Because the structure of DAN networks are comprehensible--we know why they are as they are--and the justification for each and every node and connection clear, DANs afford a kind of transparency not possible with conventional ANNs. They avoid black boxes. In so doing, they also allow networks access to information about their own internal states which can, in turn, be exploited for meaningful self-adjustment in the application of metacognition. These are advanced and important affordances emerging from very simple mechanisms, and they offer promise to our research program.
Our only materials are nodes and connections along with a small set of elementary equations (nothing that isn't taught in elementary schools) to gate information through a network. These serve as building blocks in world models for more complex components that can be assembled into larger structures to perform increasingly rich cognitive tasks. Nonetheless, regardless of task, DANs are, at bottom, partially-connected directed graphs that regulate information flow to produce cognitive ability. As such, they are perhaps better thought of as circuits rather than information processors, their primary function being to get the right signal to the right place at the right time.

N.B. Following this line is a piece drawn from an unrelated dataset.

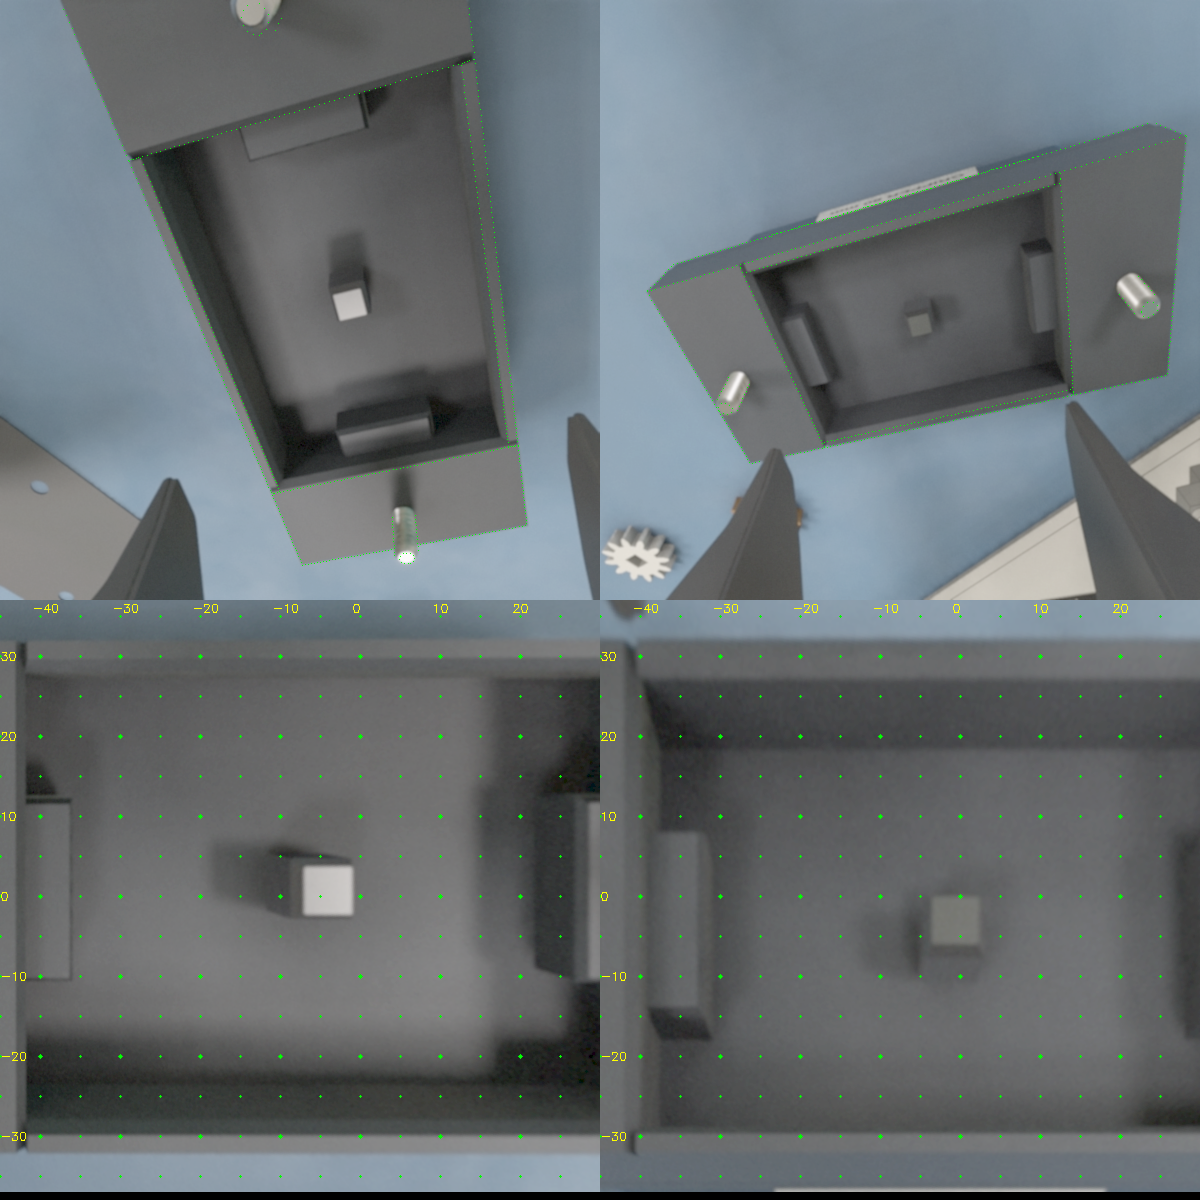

To date, using DAN components and principles, we have developed toy models for attention and content-addressable memory, anticipating directionality, object identification, comparison of similarity and difference, invariant shape detection, multi-modal association, emergent taxonomic classification, primary sequential memory, regulation of network to network information flow, eight-bit register control, and rudimentary natural language facility. Non-toy models have been used for automatic document classification and prediction in stochastic contexts, and to explore metacognition.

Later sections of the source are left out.